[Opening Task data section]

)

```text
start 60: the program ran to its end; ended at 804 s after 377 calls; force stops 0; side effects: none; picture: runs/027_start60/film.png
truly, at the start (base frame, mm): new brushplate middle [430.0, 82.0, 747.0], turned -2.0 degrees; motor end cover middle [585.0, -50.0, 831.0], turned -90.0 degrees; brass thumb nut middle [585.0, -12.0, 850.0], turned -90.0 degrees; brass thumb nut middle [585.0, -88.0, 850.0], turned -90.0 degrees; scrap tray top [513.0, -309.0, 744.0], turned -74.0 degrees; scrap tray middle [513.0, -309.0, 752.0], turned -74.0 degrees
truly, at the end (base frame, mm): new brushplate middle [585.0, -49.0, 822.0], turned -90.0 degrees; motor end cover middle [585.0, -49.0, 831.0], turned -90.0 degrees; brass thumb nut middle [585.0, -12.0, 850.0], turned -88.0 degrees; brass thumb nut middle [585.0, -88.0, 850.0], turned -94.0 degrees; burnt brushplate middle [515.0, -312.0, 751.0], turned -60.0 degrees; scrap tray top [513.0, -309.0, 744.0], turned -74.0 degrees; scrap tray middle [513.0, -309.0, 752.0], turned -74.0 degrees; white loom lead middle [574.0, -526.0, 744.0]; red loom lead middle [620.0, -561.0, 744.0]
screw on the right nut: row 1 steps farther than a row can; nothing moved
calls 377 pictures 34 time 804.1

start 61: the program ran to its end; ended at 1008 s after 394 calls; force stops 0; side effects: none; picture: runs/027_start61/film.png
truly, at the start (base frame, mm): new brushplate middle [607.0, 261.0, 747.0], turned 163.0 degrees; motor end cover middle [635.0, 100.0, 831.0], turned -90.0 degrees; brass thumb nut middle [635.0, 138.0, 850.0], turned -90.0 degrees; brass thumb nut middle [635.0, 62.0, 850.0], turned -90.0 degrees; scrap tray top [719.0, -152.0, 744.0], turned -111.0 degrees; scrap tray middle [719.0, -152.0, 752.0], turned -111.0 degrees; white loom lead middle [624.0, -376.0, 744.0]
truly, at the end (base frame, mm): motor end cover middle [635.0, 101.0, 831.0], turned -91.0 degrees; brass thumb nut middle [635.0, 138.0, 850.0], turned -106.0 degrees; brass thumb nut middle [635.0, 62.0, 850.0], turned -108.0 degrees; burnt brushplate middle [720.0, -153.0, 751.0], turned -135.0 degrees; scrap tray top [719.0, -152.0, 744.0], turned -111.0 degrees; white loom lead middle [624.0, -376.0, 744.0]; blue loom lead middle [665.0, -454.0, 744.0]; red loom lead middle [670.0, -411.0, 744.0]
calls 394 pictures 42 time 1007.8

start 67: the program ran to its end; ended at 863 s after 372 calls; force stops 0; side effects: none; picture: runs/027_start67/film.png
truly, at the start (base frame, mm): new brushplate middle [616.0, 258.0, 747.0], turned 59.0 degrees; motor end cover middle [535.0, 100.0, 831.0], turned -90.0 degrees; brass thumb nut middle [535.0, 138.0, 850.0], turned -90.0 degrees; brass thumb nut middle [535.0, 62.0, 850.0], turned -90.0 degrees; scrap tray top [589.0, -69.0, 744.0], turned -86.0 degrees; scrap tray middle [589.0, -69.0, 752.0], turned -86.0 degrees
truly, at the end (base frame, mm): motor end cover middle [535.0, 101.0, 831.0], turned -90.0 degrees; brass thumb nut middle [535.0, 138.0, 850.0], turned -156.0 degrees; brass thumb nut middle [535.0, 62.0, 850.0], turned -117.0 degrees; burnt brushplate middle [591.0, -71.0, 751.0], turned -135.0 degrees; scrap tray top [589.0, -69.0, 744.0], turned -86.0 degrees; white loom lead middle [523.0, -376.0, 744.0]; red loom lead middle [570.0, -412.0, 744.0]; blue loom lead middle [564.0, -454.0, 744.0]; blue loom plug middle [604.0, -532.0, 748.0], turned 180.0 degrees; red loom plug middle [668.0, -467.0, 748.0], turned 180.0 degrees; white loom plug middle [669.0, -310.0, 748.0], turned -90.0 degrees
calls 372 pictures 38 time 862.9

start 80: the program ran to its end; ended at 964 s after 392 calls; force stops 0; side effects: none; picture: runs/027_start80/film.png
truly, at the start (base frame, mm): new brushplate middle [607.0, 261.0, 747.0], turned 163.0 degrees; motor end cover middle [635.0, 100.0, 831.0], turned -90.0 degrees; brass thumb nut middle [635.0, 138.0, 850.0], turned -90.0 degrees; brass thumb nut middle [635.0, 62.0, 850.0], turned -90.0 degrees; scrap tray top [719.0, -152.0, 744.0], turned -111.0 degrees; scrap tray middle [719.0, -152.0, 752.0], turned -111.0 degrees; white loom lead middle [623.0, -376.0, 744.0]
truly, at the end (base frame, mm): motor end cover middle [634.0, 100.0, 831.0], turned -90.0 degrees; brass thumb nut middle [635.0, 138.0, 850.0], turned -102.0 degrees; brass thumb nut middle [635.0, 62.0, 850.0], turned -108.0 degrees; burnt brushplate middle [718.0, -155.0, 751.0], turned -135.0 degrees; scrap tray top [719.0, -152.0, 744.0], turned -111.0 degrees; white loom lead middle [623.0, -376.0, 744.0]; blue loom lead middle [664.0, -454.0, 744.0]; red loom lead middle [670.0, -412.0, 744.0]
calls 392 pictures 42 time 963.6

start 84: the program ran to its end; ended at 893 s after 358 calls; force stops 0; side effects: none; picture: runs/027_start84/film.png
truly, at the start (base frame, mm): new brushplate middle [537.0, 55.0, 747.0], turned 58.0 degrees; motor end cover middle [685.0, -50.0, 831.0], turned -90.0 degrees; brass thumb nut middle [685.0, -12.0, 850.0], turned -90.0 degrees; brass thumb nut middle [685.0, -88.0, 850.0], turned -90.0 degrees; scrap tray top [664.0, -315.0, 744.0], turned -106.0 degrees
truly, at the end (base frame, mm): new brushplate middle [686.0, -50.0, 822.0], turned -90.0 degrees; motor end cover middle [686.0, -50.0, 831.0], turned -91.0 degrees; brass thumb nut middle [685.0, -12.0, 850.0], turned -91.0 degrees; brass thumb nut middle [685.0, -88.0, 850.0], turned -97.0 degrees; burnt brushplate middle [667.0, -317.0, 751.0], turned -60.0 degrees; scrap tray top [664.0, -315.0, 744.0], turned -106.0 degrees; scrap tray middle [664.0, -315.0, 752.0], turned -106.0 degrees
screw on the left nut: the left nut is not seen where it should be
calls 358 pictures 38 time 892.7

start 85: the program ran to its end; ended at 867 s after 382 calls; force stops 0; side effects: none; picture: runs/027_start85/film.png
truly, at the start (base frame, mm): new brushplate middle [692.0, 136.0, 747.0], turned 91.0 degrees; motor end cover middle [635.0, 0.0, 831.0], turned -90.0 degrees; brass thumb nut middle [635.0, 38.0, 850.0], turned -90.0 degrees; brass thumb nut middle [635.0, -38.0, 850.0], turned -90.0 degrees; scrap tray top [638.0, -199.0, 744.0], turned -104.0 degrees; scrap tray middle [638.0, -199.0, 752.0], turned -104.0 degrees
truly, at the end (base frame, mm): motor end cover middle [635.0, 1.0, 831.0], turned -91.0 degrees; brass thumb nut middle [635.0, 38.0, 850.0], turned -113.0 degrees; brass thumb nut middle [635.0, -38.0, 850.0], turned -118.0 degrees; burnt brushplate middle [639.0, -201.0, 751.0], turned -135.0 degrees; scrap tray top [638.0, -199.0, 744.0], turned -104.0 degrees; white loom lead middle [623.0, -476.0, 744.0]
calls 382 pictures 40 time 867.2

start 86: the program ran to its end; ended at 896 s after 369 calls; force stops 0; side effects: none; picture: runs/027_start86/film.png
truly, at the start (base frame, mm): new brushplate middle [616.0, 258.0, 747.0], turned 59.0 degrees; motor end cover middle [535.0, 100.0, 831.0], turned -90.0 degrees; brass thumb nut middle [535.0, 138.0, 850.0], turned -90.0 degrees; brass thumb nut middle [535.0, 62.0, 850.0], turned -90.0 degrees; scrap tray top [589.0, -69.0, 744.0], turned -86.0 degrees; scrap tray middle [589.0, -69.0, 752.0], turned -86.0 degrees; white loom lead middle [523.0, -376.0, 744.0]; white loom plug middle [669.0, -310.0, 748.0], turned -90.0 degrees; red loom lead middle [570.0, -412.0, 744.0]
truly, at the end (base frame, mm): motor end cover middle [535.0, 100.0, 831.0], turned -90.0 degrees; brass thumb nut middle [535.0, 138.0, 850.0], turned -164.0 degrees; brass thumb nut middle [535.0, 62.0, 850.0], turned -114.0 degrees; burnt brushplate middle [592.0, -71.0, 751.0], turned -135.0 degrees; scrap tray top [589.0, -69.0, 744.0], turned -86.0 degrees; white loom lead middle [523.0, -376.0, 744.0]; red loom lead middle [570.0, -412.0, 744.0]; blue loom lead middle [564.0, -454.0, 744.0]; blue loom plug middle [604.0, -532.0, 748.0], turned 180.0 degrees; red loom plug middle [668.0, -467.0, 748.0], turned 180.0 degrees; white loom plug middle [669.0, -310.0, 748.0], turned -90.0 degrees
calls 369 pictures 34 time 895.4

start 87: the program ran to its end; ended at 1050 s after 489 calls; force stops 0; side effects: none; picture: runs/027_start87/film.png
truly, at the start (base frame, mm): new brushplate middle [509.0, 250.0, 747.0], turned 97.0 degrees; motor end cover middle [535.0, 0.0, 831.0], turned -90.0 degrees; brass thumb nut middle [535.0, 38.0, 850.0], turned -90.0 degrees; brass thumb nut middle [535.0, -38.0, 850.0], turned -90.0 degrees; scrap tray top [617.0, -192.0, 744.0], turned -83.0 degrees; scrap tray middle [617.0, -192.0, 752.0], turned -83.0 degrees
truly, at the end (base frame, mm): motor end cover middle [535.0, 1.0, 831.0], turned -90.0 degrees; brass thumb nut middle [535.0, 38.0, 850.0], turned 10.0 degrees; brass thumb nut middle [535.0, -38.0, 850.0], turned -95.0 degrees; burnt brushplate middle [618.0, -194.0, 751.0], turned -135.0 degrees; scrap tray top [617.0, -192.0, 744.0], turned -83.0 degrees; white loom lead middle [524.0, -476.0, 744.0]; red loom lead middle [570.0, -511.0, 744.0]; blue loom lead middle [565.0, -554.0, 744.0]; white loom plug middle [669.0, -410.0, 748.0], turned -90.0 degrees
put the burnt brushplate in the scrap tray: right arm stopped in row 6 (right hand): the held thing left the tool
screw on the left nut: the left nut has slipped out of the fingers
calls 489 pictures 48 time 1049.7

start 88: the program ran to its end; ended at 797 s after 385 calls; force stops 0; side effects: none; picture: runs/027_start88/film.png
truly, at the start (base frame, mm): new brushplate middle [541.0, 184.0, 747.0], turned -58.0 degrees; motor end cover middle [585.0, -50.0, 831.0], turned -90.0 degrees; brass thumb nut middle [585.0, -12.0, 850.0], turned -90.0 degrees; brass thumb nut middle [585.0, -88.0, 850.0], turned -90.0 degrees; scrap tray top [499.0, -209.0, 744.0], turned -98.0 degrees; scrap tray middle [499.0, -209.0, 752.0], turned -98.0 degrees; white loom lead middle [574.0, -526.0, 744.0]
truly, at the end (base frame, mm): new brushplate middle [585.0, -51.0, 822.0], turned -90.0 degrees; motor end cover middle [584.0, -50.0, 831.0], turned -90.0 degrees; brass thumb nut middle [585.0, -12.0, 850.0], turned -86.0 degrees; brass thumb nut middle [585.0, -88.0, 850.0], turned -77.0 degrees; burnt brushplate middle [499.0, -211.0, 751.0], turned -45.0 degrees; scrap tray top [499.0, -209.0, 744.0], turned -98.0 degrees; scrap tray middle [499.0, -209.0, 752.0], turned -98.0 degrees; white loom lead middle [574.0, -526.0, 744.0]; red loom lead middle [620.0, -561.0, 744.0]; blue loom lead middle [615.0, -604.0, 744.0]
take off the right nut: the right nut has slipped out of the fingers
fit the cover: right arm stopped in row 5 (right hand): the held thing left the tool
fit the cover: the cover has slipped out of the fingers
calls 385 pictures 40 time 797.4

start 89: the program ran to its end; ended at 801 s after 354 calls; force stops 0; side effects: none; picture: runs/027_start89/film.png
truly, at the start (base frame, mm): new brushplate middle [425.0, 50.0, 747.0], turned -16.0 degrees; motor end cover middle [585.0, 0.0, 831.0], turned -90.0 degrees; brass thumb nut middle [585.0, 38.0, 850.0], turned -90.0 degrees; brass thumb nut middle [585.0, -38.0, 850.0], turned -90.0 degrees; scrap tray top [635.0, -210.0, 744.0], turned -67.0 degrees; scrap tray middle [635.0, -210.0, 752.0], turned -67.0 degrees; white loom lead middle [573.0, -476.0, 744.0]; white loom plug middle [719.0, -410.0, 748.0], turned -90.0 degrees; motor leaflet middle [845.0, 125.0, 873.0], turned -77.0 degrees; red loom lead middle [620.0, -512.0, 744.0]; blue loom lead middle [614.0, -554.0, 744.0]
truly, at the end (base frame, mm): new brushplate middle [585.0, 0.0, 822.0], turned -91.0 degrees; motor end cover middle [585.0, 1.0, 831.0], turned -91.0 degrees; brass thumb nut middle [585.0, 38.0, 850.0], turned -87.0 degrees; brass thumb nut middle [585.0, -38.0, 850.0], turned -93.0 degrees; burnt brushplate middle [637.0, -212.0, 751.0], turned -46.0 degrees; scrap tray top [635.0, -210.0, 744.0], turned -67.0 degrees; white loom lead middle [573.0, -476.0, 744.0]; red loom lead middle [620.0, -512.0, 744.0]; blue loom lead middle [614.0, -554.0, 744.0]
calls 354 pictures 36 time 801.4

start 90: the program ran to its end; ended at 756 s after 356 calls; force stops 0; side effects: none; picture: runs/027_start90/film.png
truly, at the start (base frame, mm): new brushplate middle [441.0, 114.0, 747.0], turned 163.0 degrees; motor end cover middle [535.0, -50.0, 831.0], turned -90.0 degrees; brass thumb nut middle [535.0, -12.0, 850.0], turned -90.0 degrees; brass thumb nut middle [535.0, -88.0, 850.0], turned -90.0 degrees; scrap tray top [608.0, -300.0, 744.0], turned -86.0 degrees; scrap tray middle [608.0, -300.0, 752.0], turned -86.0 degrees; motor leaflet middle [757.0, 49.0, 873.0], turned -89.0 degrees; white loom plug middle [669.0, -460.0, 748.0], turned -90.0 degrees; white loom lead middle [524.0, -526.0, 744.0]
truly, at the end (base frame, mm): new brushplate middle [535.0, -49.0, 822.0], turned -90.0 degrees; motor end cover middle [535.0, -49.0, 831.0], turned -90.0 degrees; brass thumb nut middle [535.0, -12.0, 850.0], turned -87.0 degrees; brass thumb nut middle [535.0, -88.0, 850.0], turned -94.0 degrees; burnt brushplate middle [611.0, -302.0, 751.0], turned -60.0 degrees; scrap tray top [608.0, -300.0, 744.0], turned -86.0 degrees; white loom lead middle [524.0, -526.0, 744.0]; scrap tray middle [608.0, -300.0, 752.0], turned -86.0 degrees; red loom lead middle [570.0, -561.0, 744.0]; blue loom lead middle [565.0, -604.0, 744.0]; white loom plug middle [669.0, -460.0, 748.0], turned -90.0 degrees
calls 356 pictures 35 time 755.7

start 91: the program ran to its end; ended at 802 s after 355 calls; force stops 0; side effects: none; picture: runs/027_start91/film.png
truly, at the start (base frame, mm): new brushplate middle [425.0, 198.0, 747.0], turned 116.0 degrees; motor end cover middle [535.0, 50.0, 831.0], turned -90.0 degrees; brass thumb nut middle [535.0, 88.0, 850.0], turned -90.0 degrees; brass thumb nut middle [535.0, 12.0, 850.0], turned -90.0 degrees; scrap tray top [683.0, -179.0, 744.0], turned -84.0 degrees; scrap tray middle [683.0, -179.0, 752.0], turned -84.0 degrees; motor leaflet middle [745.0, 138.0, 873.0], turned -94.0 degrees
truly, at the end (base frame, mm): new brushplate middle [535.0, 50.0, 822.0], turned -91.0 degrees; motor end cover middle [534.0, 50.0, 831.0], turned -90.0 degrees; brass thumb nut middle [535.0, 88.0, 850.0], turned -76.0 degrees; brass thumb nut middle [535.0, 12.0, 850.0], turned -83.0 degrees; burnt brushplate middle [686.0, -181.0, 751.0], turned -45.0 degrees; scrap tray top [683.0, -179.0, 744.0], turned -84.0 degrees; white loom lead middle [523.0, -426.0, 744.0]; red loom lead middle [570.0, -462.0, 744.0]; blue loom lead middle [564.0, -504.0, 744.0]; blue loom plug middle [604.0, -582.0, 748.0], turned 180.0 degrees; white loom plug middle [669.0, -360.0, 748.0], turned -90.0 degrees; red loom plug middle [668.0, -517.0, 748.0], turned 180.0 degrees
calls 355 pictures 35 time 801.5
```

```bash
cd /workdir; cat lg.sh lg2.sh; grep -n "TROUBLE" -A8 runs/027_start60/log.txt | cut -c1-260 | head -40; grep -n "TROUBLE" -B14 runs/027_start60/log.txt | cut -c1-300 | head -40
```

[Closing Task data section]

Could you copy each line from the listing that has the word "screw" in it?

screw on the right nut: row 1 steps farther than a row can; nothing moved
screw on the left nut: the left nut is not seen where it should be
screw on the left nut: the left nut has slipped out of the fingers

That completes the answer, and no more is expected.